The Elephants were sold to a new owner and moved to Daegu to become Daegu KOGAS Pegasus ahead of the 2021–22 season. With veteran players and new signings struggling with injuries or underperforming, Kim stepped up as the team's first option guard and was a major contributor to them beating Changwon LG Sakers in a tight battle for sixth place, the final spot for the playoffs. In January, KOGAS had been in 8th place but won eight of their last eleven games. He was named Round MVP of the sixth round, having posted a field goal percentage of 47.8% and averaged 14.6 points and 7.4 assists in the 9 games.

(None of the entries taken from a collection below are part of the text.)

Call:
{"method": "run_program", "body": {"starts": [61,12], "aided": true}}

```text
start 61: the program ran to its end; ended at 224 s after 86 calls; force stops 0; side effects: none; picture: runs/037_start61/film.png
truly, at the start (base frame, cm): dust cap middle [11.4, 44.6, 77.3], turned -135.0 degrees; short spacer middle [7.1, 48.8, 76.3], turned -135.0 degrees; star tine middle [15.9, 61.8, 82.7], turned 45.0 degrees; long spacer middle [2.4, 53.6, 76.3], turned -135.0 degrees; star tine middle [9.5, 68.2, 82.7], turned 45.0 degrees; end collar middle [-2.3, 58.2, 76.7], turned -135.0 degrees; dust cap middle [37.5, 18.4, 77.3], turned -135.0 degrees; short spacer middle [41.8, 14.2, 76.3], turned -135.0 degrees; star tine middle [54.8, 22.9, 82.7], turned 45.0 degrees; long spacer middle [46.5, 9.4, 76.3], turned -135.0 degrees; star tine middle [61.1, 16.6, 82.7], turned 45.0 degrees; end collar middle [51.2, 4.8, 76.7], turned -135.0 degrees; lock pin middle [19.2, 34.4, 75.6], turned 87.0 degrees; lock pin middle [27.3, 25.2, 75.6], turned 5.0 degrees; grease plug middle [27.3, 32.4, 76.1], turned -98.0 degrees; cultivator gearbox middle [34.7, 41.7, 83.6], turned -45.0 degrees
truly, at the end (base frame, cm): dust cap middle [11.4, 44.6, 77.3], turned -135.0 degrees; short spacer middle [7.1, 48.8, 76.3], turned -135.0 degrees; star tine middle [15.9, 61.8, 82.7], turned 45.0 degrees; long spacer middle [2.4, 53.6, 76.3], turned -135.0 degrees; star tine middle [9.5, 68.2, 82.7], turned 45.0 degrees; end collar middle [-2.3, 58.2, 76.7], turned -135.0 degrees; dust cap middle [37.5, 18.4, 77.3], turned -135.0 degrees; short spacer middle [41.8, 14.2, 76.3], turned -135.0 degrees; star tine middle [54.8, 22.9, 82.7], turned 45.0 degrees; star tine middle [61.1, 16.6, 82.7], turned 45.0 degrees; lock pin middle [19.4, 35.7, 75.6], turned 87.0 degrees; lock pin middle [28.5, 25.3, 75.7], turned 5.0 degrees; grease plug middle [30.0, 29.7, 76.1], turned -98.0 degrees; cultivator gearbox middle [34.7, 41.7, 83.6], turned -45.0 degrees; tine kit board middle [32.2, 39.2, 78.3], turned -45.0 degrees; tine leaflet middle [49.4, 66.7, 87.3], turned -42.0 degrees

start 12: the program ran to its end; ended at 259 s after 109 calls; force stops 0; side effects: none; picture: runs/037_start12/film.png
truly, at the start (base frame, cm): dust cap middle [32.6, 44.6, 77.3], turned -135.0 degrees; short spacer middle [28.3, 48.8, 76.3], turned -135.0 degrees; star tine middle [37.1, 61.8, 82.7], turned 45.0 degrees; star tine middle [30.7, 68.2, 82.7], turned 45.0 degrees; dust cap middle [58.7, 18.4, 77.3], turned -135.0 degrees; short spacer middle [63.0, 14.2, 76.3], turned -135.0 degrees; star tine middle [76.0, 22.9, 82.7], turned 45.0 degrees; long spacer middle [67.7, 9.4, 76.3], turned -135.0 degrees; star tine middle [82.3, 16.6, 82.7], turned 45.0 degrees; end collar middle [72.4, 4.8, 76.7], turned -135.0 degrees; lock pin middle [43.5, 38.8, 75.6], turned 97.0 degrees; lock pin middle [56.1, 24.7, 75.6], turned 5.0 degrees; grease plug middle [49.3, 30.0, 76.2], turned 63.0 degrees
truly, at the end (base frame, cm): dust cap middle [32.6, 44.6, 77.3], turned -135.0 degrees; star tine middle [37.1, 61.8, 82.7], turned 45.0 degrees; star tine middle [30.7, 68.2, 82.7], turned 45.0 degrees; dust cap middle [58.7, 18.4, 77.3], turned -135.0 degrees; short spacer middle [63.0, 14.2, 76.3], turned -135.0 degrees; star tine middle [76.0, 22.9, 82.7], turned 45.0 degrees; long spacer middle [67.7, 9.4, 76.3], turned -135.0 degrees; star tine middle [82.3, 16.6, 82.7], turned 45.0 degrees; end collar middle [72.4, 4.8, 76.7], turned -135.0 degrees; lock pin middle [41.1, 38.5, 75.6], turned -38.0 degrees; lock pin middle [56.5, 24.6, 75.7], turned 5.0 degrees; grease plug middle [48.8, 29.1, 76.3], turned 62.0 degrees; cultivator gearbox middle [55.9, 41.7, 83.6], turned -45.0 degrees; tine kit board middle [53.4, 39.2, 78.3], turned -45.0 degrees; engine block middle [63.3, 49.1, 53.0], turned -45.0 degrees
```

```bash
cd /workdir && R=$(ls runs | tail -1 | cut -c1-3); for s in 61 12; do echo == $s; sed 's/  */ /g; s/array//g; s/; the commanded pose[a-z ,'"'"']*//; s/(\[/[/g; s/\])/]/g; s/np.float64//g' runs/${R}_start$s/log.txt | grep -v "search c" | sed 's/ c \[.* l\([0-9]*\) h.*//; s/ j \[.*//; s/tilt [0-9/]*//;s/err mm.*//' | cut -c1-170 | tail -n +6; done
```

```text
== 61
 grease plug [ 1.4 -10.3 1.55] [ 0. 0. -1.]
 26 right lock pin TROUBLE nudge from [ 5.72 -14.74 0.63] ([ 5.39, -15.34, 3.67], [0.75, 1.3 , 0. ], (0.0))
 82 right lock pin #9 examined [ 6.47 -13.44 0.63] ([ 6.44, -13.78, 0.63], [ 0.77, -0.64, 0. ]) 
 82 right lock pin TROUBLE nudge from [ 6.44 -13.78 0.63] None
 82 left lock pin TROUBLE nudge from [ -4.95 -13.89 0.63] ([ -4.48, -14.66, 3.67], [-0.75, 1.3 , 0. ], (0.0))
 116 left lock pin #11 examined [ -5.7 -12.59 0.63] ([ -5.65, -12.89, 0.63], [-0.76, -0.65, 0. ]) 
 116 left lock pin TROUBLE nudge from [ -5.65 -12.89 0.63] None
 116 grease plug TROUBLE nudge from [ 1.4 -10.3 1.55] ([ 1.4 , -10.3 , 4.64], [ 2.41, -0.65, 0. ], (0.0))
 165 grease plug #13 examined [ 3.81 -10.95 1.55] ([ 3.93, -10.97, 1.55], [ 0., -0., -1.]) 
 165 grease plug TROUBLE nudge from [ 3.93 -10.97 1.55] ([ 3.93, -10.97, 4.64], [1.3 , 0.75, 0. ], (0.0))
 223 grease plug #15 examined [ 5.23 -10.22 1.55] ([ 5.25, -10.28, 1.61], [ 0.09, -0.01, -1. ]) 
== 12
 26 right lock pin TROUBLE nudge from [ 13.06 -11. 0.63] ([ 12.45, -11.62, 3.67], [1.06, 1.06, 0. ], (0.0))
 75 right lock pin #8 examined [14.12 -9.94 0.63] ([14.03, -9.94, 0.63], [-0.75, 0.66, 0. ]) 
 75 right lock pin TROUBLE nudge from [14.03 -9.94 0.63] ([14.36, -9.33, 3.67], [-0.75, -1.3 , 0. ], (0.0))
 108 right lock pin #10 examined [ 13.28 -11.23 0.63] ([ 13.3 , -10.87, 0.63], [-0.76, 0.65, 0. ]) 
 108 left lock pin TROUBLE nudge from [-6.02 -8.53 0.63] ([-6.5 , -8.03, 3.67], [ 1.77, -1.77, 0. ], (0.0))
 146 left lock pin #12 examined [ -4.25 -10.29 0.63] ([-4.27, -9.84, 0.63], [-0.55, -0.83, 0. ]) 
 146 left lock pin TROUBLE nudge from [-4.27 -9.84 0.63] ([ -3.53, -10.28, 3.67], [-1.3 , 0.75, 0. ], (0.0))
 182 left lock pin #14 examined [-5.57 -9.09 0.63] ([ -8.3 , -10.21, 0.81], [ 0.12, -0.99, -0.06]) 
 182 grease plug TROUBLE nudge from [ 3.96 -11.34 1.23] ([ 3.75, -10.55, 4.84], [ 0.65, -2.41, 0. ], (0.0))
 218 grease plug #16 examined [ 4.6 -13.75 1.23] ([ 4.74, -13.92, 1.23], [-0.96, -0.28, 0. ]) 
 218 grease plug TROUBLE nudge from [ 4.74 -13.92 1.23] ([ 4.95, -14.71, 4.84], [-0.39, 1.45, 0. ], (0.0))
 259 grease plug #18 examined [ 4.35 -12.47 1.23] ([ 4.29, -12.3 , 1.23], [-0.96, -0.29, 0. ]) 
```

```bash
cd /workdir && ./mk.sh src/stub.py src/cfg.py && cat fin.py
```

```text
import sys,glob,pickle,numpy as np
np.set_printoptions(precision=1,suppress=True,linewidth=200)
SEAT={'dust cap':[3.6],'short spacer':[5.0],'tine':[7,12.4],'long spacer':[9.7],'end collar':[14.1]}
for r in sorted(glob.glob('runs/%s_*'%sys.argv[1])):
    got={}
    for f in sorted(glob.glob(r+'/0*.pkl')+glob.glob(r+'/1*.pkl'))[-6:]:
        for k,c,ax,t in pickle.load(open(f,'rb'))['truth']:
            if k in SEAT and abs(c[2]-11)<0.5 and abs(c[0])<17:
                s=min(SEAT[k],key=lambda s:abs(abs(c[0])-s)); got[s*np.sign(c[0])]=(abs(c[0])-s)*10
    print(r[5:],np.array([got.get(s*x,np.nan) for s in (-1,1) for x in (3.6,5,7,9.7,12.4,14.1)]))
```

On May 16, 2022, Kim enlisted for mandatory military service and was assigned to the Korea Armed Forces Athletic Corps' Sangmu basketball team. He was discharged on November 15, 2023.

Kim struggled with knee problems and it affected his performance during the 2023-24 season. Daegu failed to qualify for the playoffs, finishing in 7th place. His poor form and injury struggles continued into the first half of the 2024-25 season and Jeong Seong-woo and SJ Belangel became the preferred the backcourt pairing. During the playoffs, he was injured in Game 2 of the quarterfinals against Suwon KT Sonicboom and ruled out for the rest of the series. His injury compounded Daegu's injury woes to key players, including their foreign players, and KT eventually won the series 3-2.

Kim became a free agent and was widely expected to renew his contract as he was a fan favorite and the second longest-serving player on the team following one-club man Lim Jun-su's retirement. In May, it was announced that he had signed a five-year contract with Seoul SK Knights to replace Kim Sun-hyung, who had signed with KT.
==National team career==
Kim was called up to the youth teams for the 2011 U-16 Asia Championship and the 2012 U-17 World Championship.

Kim was named in the squad list for the 2018 Asian Games and sent to the 3x3 team, clinching a silver medal. During the final against China, South Korea were initially ahead but Kim had fouled Huang Wenwei with 4.4 seconds left and Huang scored both free throws.